I figured it was OK since it was a quote of a saint and not the author.
If anything like the invention of 'extraordinary ministers' was going on in my parish I would assume they had converted to one of the protestant denominations. But there aren't and they haven't.
It will take me a second or third reading to fully digest this author’s statements but one thing that jumped out at me was the following:
“Catholics gather on weekends to celebrate the remembering.”
That is, in my humble opinion, altogether incorrect. This “error” is widely prevalent and it is altogether wrong.
The celebration of the Mass is not a remembrance and the Eucharist isn’t about a “replay” of the Last Supper.
In a sense, the Mass, at the beginning is a ritual set-up designed as a vehicle to actualize the Eucharistic ceremony. The beginnings of the mass, the prayers, the recitation of solemn scripture is to set the stage, as it were, but more importantly, it is to convey the participants, i.e., both the clergy and laity in attendance to a spiritual place where they are made receptive to the miracle of the Eucharistic presence.
The actual exercise of the Eucharistic ceremony is a process of actualization wherein the “celebrant” the Priest, actively invokes the “presence” of Christ in the specie of the Host and Wine through the process of Transfiguration wherein the “substance” of the wafer and wine are infused with the substance of Christ’s flesh and blood.................IN PRESENT TIME!
In this manner, participants are made one with the Passover sacrifice of the Lamb of God at the SAME INSTANT IN TIME that the original Sacrifice was made!
That Sacrifice is not a “was”; its not a past event.
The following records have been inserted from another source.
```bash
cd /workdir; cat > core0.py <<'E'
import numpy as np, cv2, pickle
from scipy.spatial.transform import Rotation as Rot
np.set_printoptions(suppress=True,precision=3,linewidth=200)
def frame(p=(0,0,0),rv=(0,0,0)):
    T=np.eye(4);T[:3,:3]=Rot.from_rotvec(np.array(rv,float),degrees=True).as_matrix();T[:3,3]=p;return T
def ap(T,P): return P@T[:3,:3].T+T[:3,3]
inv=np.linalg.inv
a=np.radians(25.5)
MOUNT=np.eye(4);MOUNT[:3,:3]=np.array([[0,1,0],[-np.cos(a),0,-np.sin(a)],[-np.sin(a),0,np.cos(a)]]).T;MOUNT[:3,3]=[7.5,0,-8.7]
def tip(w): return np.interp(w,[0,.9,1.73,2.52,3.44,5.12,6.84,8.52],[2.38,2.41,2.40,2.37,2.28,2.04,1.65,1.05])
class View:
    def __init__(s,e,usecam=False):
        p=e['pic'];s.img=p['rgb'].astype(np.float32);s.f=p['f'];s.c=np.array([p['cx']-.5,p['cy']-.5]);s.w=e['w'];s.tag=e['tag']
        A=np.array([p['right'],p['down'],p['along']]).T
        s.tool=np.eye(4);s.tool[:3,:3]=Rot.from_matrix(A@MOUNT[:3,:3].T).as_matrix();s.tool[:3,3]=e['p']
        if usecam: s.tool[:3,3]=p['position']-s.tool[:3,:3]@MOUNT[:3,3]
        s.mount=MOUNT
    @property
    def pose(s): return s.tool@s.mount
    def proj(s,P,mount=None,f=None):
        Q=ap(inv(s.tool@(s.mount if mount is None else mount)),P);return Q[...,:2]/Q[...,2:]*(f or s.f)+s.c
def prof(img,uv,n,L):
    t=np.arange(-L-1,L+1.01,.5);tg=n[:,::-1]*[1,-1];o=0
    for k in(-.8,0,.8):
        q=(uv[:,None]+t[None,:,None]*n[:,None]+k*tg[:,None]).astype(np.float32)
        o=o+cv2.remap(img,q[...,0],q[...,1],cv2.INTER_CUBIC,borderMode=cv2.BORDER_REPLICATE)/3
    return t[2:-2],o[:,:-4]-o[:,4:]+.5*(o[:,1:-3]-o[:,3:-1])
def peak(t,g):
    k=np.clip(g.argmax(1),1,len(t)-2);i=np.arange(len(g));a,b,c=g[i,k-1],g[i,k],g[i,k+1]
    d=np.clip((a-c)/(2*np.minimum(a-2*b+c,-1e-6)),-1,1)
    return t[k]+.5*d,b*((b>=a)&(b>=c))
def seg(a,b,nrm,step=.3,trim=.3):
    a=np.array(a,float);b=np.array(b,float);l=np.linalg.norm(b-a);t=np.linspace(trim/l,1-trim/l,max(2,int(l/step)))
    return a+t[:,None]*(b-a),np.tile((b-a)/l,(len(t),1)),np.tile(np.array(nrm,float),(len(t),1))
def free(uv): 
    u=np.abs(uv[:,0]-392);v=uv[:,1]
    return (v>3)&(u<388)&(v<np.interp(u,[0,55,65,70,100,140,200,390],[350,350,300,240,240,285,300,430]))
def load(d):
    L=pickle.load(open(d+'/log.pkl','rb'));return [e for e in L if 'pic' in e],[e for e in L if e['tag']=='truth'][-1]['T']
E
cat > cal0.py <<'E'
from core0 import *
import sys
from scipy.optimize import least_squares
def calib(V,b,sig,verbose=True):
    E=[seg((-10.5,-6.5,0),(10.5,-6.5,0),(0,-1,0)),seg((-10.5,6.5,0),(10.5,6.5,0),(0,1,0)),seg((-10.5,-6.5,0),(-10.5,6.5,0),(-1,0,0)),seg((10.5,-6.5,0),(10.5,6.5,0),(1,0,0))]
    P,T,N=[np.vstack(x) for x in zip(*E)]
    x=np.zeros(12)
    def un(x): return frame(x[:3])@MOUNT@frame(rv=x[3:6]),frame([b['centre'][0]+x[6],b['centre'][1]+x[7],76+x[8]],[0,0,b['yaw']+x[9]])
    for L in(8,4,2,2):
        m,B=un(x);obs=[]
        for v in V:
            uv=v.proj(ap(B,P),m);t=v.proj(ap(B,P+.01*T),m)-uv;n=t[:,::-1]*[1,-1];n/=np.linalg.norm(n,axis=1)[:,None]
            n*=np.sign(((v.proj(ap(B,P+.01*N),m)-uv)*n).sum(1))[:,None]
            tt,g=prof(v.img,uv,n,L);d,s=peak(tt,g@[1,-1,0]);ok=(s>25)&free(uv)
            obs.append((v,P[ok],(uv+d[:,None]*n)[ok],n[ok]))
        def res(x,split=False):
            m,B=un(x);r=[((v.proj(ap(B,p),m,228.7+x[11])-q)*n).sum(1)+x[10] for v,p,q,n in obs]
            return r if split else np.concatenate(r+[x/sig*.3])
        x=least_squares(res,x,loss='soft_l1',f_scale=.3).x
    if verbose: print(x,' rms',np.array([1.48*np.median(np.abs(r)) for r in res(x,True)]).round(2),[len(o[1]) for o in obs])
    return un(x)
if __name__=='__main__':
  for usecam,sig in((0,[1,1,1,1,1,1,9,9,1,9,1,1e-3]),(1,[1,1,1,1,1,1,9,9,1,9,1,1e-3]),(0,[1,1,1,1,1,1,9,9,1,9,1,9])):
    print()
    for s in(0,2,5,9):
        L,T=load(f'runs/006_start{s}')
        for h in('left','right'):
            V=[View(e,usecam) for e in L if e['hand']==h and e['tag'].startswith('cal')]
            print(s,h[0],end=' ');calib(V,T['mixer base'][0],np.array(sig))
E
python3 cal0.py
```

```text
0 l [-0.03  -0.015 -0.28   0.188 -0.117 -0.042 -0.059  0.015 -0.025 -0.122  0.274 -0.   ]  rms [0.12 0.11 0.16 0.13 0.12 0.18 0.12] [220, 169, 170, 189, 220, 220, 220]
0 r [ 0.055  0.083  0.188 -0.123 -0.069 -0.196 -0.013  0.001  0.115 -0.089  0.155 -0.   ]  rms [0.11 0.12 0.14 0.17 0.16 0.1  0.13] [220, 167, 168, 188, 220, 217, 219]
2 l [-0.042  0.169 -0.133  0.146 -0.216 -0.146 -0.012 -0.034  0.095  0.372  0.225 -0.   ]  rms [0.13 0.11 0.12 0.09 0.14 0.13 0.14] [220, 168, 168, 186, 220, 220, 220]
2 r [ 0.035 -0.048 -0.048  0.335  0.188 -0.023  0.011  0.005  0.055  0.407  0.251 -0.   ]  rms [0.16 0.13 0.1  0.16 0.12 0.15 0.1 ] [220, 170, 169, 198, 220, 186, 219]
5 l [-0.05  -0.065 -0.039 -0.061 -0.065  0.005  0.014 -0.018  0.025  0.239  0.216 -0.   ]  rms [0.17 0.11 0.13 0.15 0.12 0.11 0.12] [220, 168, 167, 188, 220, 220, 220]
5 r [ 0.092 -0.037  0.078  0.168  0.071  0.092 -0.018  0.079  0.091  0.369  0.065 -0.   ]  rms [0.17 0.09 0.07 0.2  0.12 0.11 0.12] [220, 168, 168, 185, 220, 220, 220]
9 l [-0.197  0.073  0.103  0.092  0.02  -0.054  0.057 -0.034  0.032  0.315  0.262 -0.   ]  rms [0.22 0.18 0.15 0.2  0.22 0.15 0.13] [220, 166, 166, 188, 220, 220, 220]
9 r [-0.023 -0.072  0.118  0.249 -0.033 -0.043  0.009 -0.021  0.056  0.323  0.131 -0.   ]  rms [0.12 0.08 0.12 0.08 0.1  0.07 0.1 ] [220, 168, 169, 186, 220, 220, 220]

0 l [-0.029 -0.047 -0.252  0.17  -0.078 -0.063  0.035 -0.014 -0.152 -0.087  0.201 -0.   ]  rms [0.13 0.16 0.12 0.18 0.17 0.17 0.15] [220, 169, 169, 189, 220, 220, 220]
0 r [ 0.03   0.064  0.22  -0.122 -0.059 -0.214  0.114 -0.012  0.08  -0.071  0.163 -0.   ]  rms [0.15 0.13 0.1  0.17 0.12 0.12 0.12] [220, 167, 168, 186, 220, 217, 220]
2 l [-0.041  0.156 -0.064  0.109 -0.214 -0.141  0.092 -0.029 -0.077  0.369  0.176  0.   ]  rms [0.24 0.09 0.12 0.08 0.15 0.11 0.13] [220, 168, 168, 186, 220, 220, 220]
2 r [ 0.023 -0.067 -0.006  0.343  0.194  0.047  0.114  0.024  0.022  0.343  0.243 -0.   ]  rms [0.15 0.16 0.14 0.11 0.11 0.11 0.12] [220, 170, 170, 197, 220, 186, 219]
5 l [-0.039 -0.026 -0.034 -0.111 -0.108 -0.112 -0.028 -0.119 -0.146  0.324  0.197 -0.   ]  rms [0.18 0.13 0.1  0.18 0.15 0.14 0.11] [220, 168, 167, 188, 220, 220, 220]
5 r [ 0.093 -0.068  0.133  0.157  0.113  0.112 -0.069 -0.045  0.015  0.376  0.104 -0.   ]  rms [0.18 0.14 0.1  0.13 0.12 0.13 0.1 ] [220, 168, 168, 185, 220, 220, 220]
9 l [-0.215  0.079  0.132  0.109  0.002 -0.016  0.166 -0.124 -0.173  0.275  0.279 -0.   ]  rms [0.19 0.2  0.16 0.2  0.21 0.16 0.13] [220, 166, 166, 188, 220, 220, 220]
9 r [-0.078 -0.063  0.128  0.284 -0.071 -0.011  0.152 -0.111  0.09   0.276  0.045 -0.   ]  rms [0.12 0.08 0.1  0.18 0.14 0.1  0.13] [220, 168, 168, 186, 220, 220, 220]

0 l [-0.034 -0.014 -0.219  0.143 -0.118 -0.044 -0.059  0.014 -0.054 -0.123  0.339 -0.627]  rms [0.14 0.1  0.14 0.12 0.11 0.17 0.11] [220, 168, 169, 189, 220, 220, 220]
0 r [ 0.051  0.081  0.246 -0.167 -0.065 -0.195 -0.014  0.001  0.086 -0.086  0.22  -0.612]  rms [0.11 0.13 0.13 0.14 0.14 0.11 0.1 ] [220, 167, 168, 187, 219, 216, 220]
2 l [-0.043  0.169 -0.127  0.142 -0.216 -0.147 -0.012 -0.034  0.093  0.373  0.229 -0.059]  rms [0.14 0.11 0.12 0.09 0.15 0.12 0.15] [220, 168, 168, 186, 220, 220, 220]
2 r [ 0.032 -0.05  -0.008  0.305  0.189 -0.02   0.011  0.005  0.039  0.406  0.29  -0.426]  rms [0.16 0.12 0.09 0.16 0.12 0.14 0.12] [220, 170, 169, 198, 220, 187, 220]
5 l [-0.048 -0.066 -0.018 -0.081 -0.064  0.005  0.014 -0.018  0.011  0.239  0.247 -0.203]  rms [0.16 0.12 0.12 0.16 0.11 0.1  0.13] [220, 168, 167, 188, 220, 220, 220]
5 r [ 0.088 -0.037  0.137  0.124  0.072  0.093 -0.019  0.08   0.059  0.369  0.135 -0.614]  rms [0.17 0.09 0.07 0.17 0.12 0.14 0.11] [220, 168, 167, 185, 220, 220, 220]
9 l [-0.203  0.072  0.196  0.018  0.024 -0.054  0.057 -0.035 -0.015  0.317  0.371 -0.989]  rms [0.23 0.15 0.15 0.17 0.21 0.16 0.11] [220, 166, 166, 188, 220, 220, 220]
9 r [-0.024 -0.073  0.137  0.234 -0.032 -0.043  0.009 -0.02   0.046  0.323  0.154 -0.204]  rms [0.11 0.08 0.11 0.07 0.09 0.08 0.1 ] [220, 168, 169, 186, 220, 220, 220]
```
It’s brought forward into the participants time such that the participants in the Eucharist are made one with the Sacrifice through the eons of time.
Put another way...........Christ isn’t a “was”. He is an “IS”. He is the Alpha and the Omega, the beginning and the end; except that through the Eucharist.......there isn’t any “end” until His Second Coming. He is the Omega only in the sense that he is the “ultimate” Person hood of the Trinity.
As our Catechism teaches us, through the process of the Eucharist we are, spiritually, (which means “really”) made present at the Last Supper, the Agony in the Garden, the Crucifixion, and the Resurrection! In essence, what this means is that Eucharist is Jesus on-going, everlasting triumph over the lord of this world, Satan. He brings his act of Redemption forward through the ages as marked by “temporal” time, (which is really Satan’s invention), to our extant existence as children of God, created in his Image.....not our arms and legs, etc., but rather.......our “Soul Stuff” which doesn’t experience time as marked by our clocks, watches, calendars.
I literally weep at the fact that I don’t have the intellectual prowess nor the vocabulary to properly explain this phenomenon. Jesus came to save our Souls. In a very real sense, we are of a dual nature. Our bodies are subject to the inexorable forces of entropy. Our bodies age and die. Our Souls are eternal....if we elect to participate in the eternal. Jesus was a genuine “Fisherman”. He came to fish our Souls out of this corruptible world existence into the Eternal.
In a strange but miraculous way, this plays into and when experienced, explains Jesus emphasis on Love. Love of God, Love of our neighbors (or “others”), Love of Jesus. Love is a “FORCE” which transcends time and space just as Jesus transcended time and space and just as the Eucharist operates to carry participants backward/forward through time and space.
Maybe a better mechanism to understand this is to read Benedict’s book, “God is Near Us”. That can be found at:
http://www.amazon.com/God-Near-Us-Eucharist-Heart/dp/0898709628/ref=sr_1_1?s=books&ie=UTF8&qid=1395364420&sr=1-1&keywords=God+is+Near+Us
Love in Jesus, Joseph and Mary,
Rich
Wherein I wrote “Transfiguration” I meant to write, “Transubstantiation”.
My fingers go faster than my brain.
Really? You have no lay people distributing Communion? You are lucky.